‘Don’t ignore their mental state!’
DOCTORS have urged the training of teachers in psychology to help them identify children with mental and emotional problems, in order to help safeguard the progress of Jamaican students throughout the education system.
“Many of the children in our schools are experiencing psychological and mental problems because of various reasons. Some of it is genetic, some because of a chaotic home environment and basically difficulties that parents may be having that can lead the child into having these mental and psychological problems. And if these are not factored in, then the children will not learn,” said psychologist Dr Pearnel Bell.
“There are so many children that I have interacted with, who have been physically abused, mentally and emotionally abused, sexually abused, too, who end up with psychological issues. But they are not addressed because teachers are not looking at these psychological issues. They label it as the child is ‘dunce’ or doesn’t want to learn,” she added.
Bell noted that there was no disputing the importance of a child’s psychological state on his or her educational success.
“When the diagnosis for any sort of psychological problems is made, usually one of the markers that we use is that it is severely affecting the child’s educational and social functioning. So that is when a diagnosis is made – how is this affecting the child’s educational and social functioning,” she said.
“When we assess that then we know that the child is having problems.

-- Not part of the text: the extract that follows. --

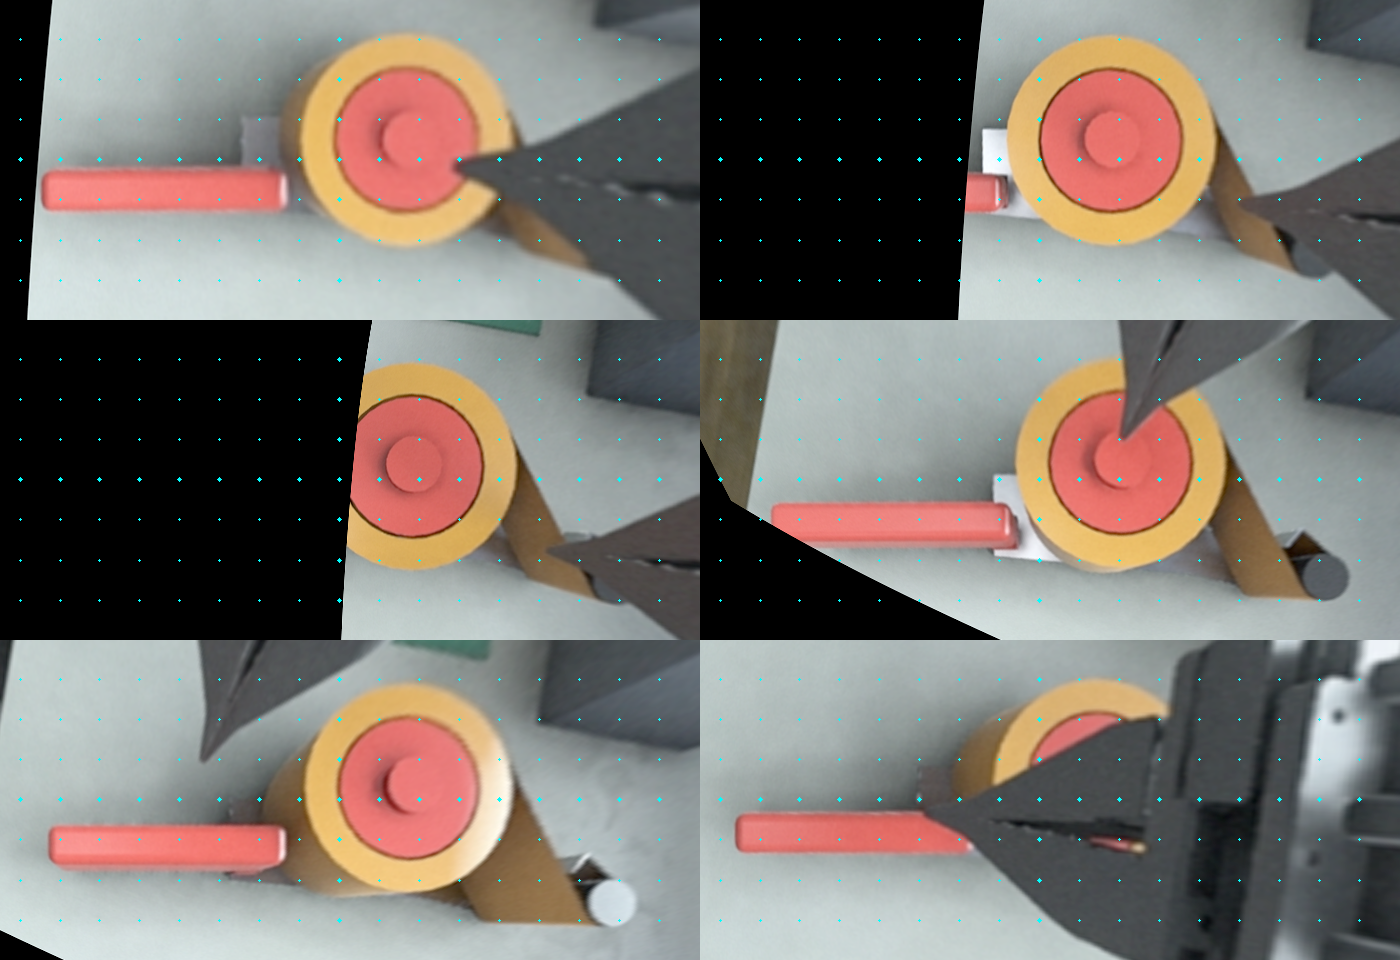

Invariably when the child is having psychological issues usually the education and social functioning is affected,” she added.
Against this background, Bell suggested that teachers need to begin to look deeper at the children they label as ‘problematic’. There are, she said, internalising and externalising behaviours that can be identified in such children.
“The internalising behaviours, for example, are the child being withdrawn, appearing to be shy, not socialising with other children, with school work affected. Sometimes teachers miss these symptoms because they say the child quiet and do not realise that the child may be experiencing depression. Some teachers like children like that because they feel they are ‘so nice’,” she said. “(As for the externalising behaviours), they are disruptive in the classroom, getting into fights with other children (and are) angry and aggressive towards their peers and teachers.”
Psychologist Sidney McGill underscored Bell’s position, noting that children today are bombarded with the challenges of a changing culture, which has over-exposed them to negative realities. These realities, he said, are causing them to experience a raft of psychological problems, making it a necessity that teachers be equipped to identify such children.
“Because of the deteriorating social conditions, which include moral and spiritual degradation, a massive scale of hopelessness and helplessness, and the need for self-gratification now without rigorous pursuit of goals, and with the sexualisation of the society, which negatively affects children because it overwhelms their emotional functioning, it is needed more than ever for teachers to be equipped to identify and refer children who are suffering from psychological/emotional problems,” he said.
“Not only do teachers need to have advanced training in psychology in order to try to meet the psychological needs of some of their students, it will also equip them to clarify their own personal psychological/emotional needs.”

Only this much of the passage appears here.